Particularly insidious is the Board's potential to sabotage mass movements for parity among Dalit Christians, Adivasis and coastal fisherfolk. Dalit Christians have long argued that caste oppression – endogamy, occupational discrimination, segregated spaces, untouchability – persists after conversion, yet the Constitution (Scheduled Castes) Order of 1950 limits Scheduled Caste (SC) benefits to Hindus, Sikhs and Buddhists.
A Supreme Court judgement on March 24, 2026, in Chinthada Anand vs State of Andhra Pradesh reaffirmed this as 'categorical and absolute': conversion to Christianity results in the 'immediate and complete loss' of SC status. The ruling, while interpreting existing law, sharpens the moral and political demand for legislative amendment to recognise lived caste realities.

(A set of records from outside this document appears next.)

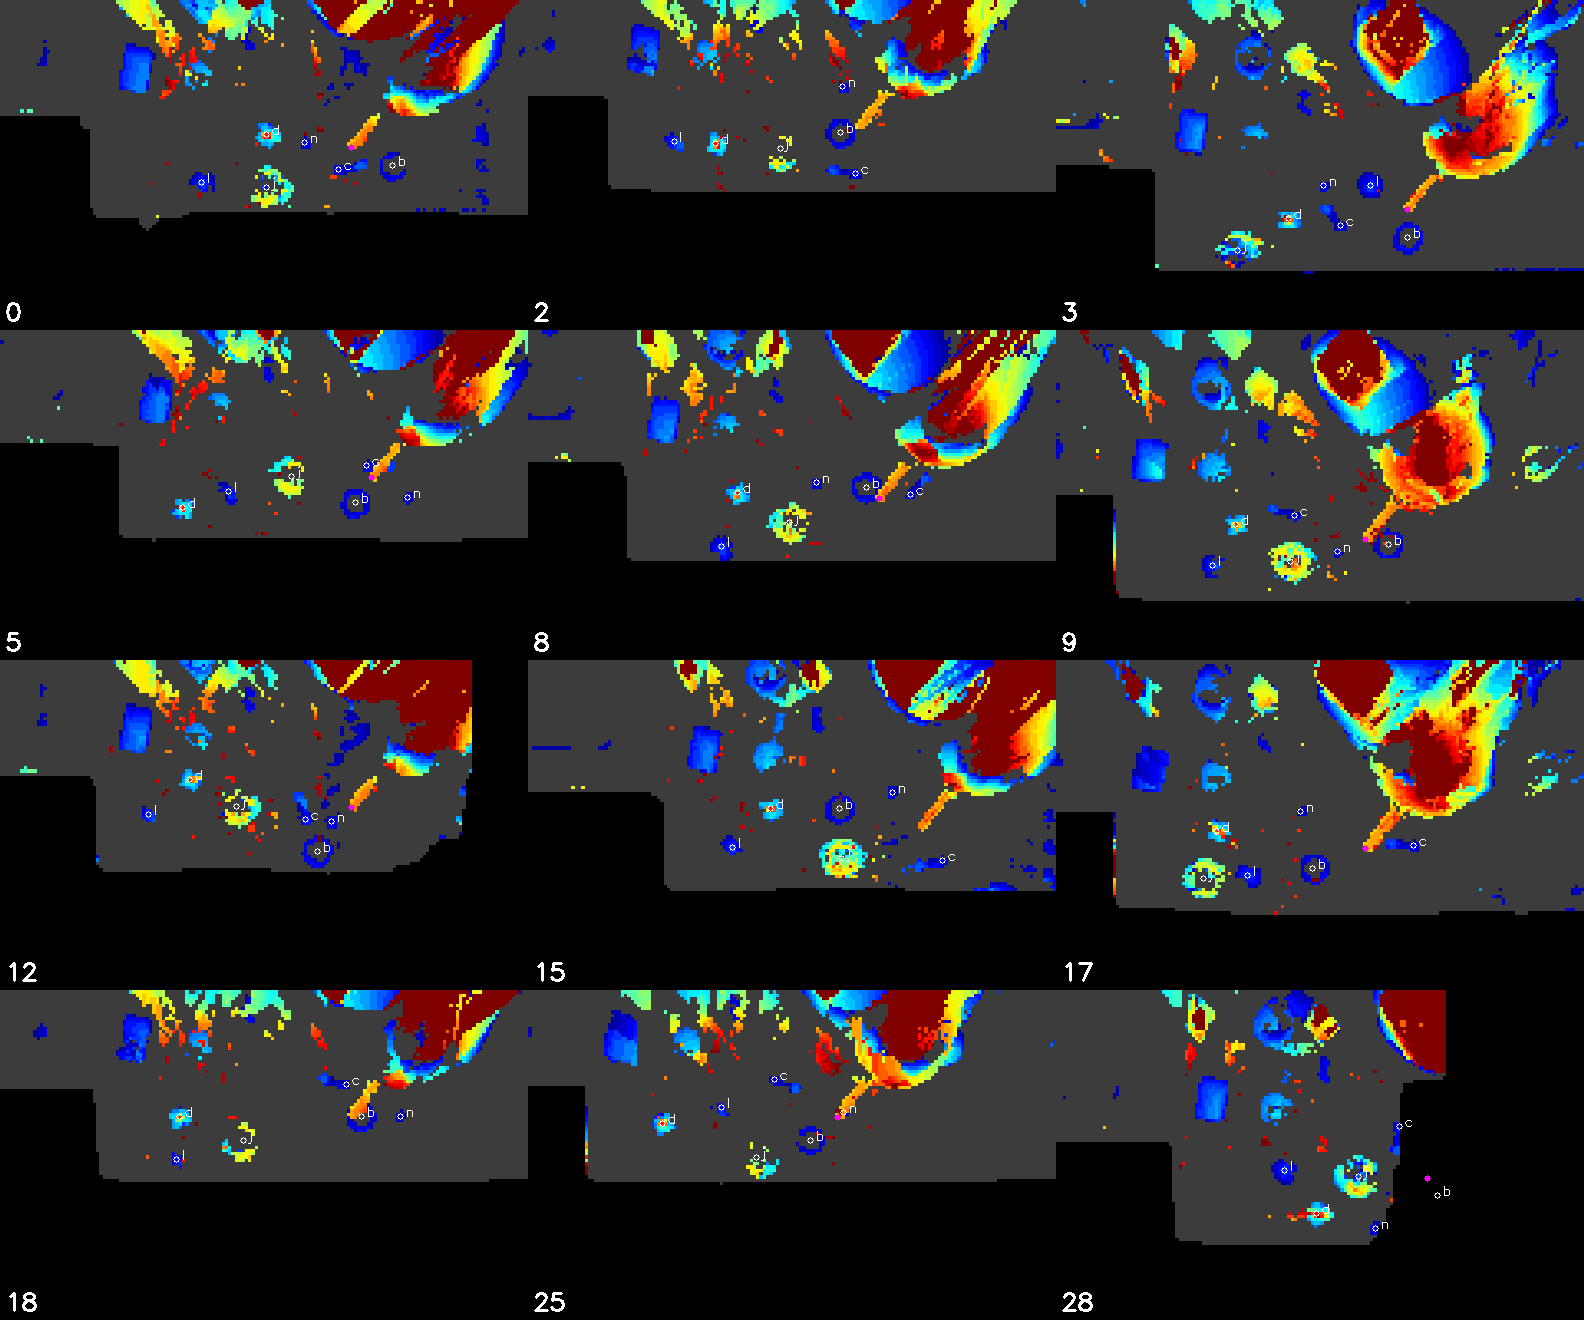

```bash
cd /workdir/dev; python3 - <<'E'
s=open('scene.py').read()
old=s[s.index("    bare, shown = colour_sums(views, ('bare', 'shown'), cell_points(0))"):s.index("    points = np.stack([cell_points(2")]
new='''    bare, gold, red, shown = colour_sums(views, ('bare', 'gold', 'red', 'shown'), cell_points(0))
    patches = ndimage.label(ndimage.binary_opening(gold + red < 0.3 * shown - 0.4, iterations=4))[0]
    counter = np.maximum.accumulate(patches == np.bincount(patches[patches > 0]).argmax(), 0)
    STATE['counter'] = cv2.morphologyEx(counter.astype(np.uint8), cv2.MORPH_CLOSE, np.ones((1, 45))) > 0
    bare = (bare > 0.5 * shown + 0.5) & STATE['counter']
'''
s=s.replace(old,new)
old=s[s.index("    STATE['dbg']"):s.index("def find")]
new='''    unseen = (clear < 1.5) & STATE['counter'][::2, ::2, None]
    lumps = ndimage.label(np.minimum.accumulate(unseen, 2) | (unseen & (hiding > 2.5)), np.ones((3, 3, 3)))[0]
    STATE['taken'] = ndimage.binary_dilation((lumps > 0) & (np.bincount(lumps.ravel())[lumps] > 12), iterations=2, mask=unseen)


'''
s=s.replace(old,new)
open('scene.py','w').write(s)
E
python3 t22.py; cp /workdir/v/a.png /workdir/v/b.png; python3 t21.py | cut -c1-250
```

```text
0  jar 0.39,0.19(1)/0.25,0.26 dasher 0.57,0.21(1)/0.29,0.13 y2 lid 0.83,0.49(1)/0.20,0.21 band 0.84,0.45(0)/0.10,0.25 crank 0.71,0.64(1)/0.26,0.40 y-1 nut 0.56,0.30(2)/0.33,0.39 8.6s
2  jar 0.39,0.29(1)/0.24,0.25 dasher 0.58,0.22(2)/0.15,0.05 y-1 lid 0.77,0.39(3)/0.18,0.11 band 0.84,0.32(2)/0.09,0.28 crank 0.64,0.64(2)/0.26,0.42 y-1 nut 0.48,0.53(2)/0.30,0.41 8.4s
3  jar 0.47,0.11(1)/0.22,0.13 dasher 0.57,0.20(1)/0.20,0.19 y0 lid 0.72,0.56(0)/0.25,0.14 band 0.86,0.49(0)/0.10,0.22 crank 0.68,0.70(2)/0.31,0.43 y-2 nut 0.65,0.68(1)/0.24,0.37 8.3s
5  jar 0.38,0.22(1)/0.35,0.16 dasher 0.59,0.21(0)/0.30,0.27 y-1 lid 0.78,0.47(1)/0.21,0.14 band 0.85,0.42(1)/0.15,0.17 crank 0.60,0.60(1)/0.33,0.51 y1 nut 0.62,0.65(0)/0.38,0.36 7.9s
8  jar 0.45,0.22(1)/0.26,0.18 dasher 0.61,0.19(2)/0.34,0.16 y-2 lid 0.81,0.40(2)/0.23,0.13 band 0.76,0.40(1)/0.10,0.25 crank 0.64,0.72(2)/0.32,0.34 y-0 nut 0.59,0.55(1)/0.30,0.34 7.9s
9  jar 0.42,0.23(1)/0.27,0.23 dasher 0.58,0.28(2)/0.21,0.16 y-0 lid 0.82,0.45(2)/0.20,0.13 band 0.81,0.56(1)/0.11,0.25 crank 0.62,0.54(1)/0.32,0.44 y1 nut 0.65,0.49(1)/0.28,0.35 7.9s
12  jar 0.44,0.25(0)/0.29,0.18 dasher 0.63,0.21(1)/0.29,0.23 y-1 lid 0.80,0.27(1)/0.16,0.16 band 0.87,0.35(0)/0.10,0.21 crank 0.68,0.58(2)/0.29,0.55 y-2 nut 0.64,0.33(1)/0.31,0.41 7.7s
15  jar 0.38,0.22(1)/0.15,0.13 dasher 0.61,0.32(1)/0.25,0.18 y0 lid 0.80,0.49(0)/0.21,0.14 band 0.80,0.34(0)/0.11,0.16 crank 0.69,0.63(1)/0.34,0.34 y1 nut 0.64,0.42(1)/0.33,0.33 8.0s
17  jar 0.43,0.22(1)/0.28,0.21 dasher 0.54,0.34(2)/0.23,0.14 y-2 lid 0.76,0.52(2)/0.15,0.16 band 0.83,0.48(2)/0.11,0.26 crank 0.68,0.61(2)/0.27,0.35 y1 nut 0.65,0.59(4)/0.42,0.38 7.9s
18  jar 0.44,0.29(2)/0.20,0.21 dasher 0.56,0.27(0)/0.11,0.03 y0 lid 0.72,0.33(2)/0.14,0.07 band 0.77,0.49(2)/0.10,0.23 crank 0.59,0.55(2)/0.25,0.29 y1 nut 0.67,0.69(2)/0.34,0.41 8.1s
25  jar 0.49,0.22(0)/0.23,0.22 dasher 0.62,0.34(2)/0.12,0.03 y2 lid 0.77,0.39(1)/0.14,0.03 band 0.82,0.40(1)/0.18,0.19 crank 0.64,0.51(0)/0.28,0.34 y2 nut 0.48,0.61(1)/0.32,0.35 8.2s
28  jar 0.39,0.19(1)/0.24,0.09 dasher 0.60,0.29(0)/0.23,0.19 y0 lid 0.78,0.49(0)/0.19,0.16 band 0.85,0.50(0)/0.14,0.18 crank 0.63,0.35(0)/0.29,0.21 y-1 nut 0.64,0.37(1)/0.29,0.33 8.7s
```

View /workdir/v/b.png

A welfare board offers symbolic compensation – perhaps scholarships or grievance cells – while leaving the 1950 Order untouched. If the demand for constitutional equality and anti-caste justice is reframed as a sub-issue within 'Christian welfare', it will dilute alliances with the broader Dalit political movement, social justice formations and anti-caste scholarship.

The state could then split 'good' institutional Christians from 'political' ones, or welfare concerns from justice claims. This fragments the struggle, turning an unfinished anti-caste agenda into an administratively containable minority-management problem.

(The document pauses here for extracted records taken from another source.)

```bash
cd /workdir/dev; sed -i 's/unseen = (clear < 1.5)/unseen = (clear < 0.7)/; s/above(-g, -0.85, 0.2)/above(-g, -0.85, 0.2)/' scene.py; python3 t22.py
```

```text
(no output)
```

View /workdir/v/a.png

Adivasi Christians face analogous risks, where tribal identity and customary rights intersect with conversion-related scrutiny under anti-conversion laws.

Coastal Christian communities – particularly fisherfolk and boatmen in Tamil Nadu, Kerala and other regions – this is an existential crisis. They face sea erosion (33.6 per cent of India's coastline is historically vulnerable), cyclones, unstable incomes, fishing bans, weak infrastructure, market pressures and maritime conflicts, as between Tamil Nadu and Sri Lanka.

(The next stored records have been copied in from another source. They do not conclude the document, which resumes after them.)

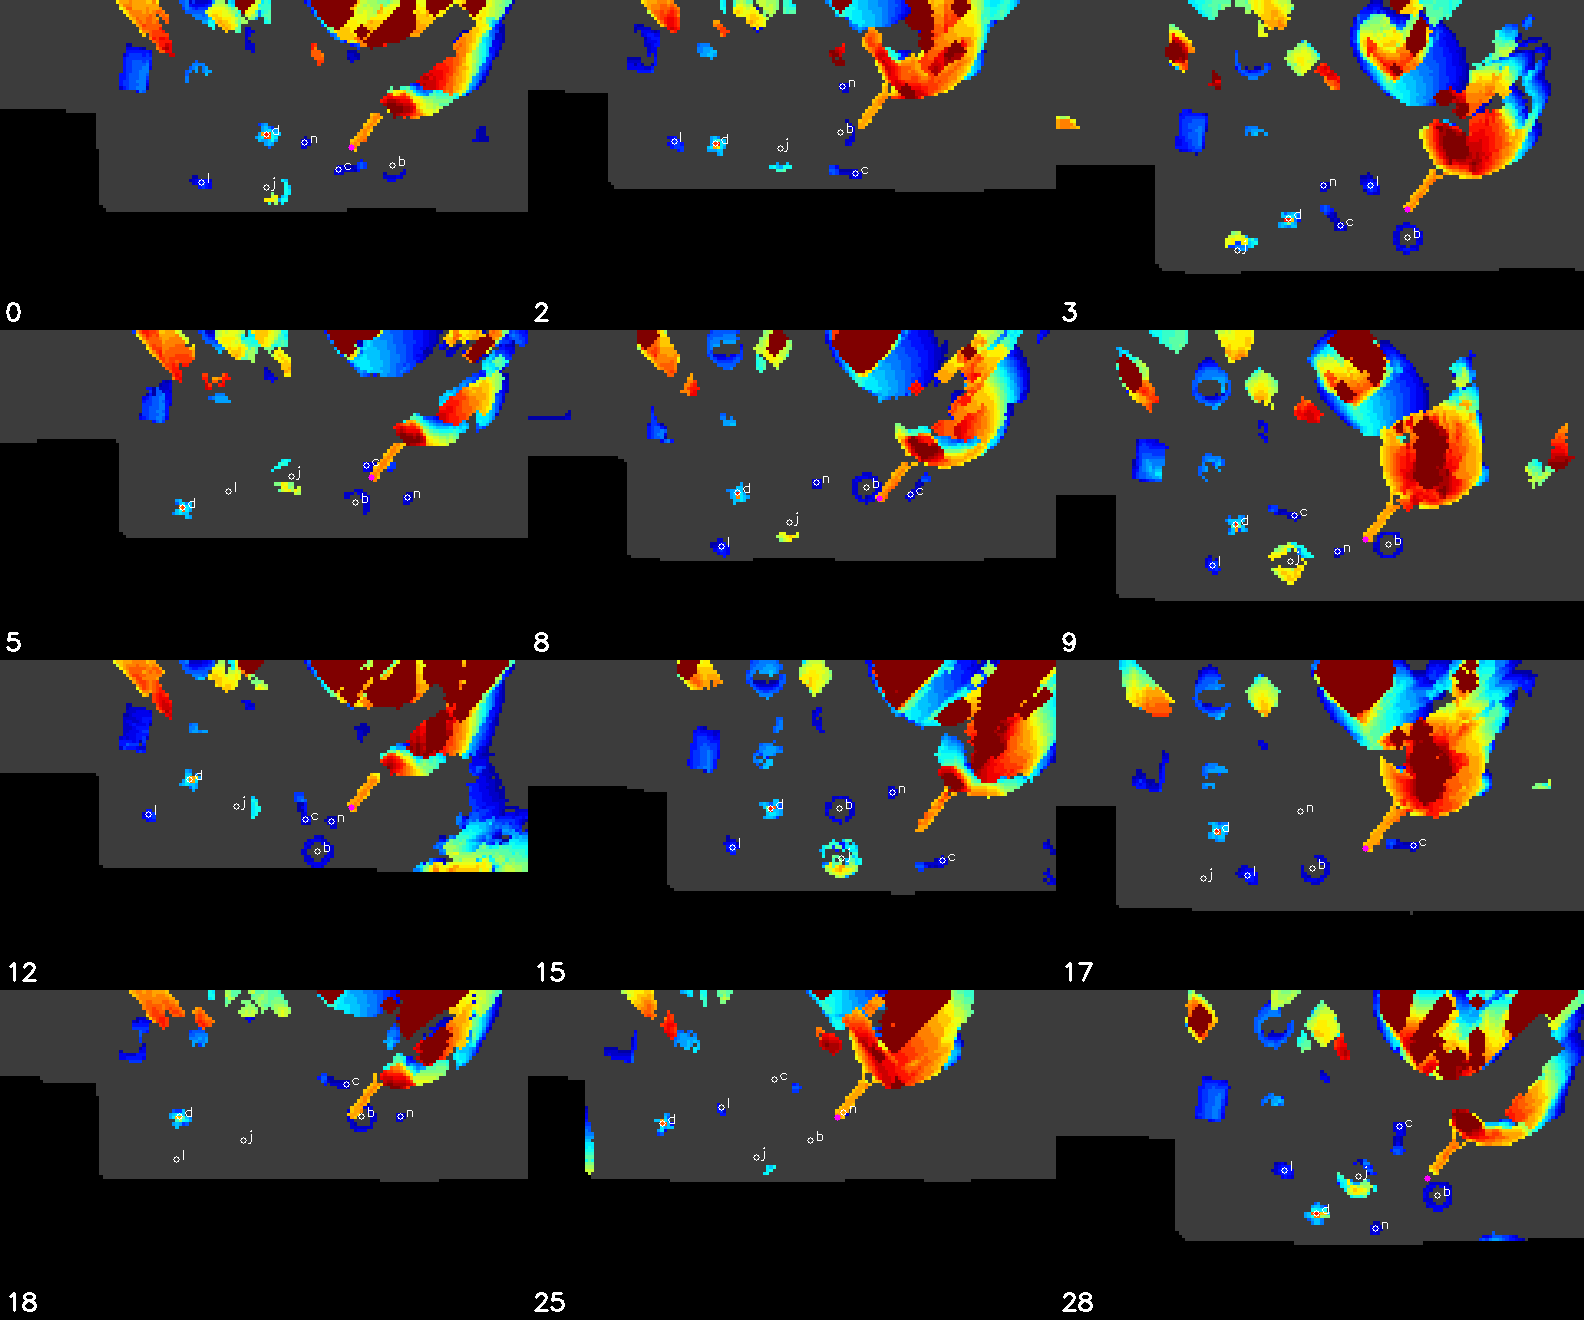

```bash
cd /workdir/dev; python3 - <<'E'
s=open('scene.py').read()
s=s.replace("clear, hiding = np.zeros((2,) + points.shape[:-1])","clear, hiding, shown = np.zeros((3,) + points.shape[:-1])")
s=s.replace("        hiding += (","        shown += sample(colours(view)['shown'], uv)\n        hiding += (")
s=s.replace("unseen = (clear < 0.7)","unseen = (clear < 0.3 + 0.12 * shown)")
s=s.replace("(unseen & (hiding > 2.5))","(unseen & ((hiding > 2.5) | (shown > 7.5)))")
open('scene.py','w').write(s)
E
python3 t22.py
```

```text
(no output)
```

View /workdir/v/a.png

Villages are shrinking; families are being displaced. The Union Budget 2026-27 allocated ?2,761.80 crore to fisheries, including infrastructure and insurance, yet community leaders emphasise that cash aid falls short. They demand sea walls, storm shelters, landing centres and diplomatic resolutions – not token minority representation. Redirecting fisherfolk towards a denominational board risks depoliticising material distress, allowing the state to claim responsiveness while avoiding expensive structural investments.

At a deeper level, the Board threatens constitutional principles. The Indian state is obliged to protect citizens exercising fundamental rights under Articles 14 (equality), 15 (non-discrimination), and 25–28 (religious freedom), not to 'manage' minorities through quasi-judicial paternalism.

In a majoritarian environment as exists now, minority-specific administrative structures can invite deeper scrutiny, selective incorporation and conditionality. Rights become permissions; representation becomes nomination; protection slides into supervision.
Once the Board defines legitimate interlocutors or narrows issues to personal-law matters, it shifts the Christian question from one of conscience and equality to an administratively governable identity.